Air travel demand remained sharply down in November, IATA’s latest industry statistics show, as resurgent Covid-19 cases and renewed travel restrictions battered passenger confidence.
Demand as measured by revenue passenger-kilometres fell 70.3% in November compared with a year earlier, a similar decline to the 70.6% fall recorded in October.
Capacity in the month was down 59% annually, while load factors declined by 23 percentage points to 58%, a record low for the month.
International services were hardest hit, falling 88% against a year earlier, with capacity cut 77%.
Even domestic demand, which has been seen as a relative bright spot for the industry, declined 41% on the previous year. Capacity was down 27% and load factors fell by 15.7 percentage points to 66.6%.
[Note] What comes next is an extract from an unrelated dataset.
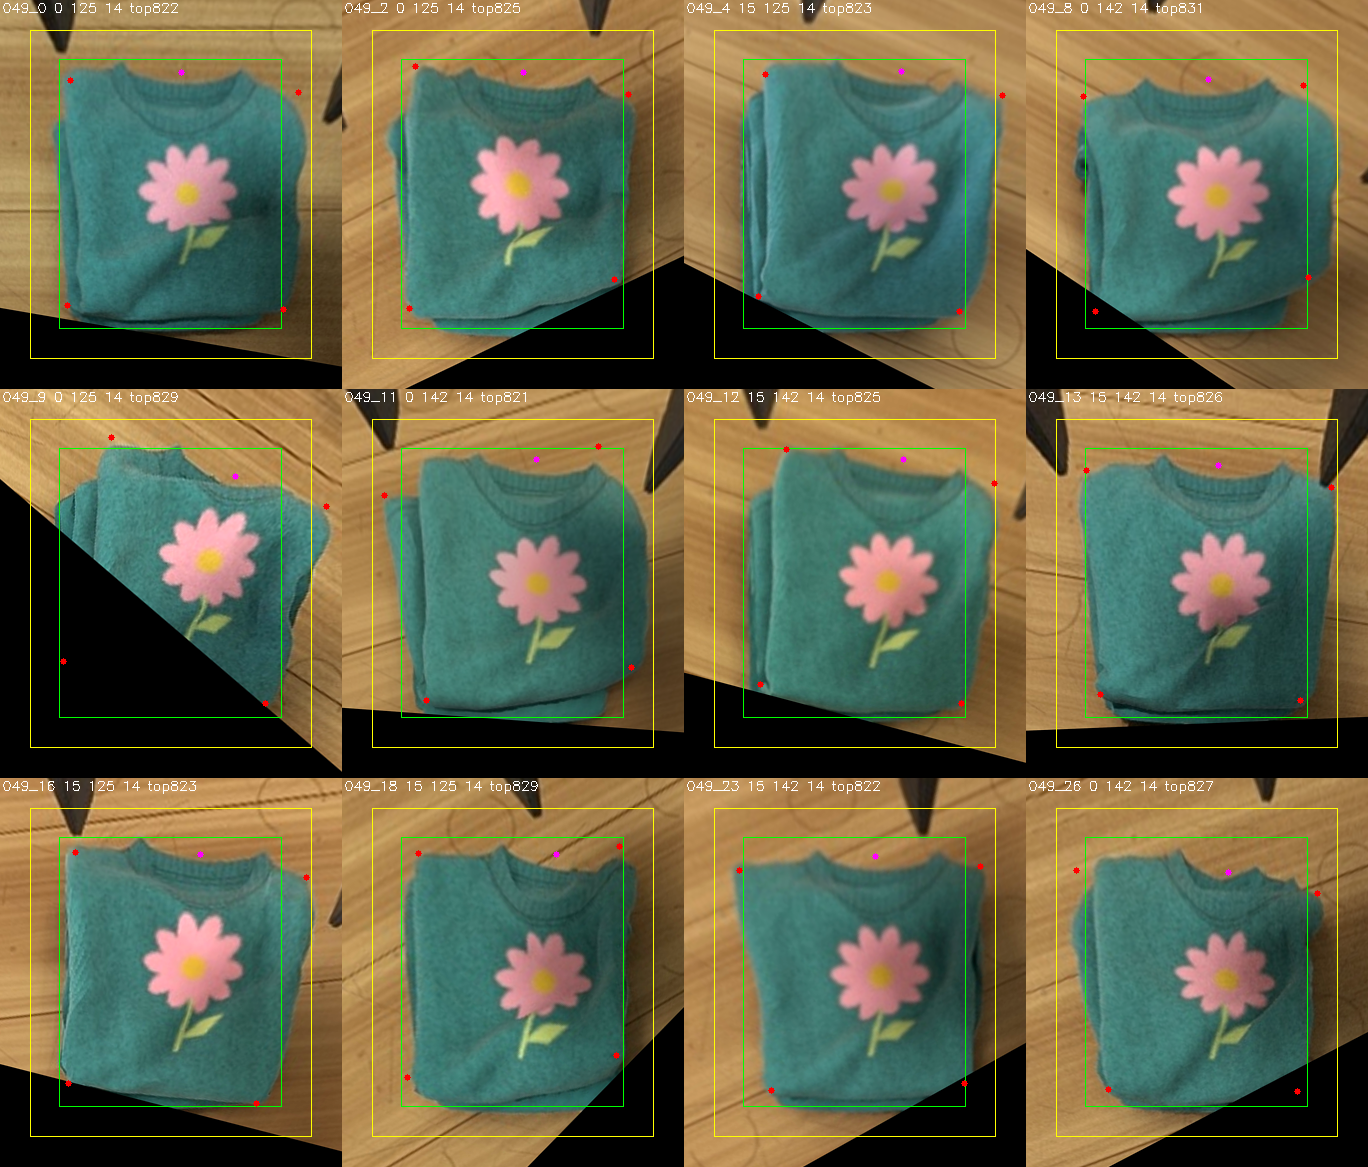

The only glimmers of hope were in China, where domestic traffic as measured by RPKs fell only 4.8%,. Domestic Russian traffic was down 23%. In all other regions domestic demand declined by more than a third, including a 60% fall in the USA.
“The already tepid recovery in air travel demand came to a full stop in November,” states IATA director general Alexandre de Juniac. “That’s because governments responded to new outbreaks with even more severe travel restrictions and quarantine measures.”
He adds: “This is clearly inefficient. Such measures increase hardship for millions. Vaccines offer the long-term solution. In the meantime, testing is the best way that we see to stop the spread of the virus and start the economic recovery.”
In international markets, Asia-Pacific showed the greatest yearly decline in passenger traffic, with RPKs down 95% from November 2019 levels, with capacity cut by 87% and load factors falling to 31.6%. Passenger traffic fell by 87% in Europe and 83% in North America.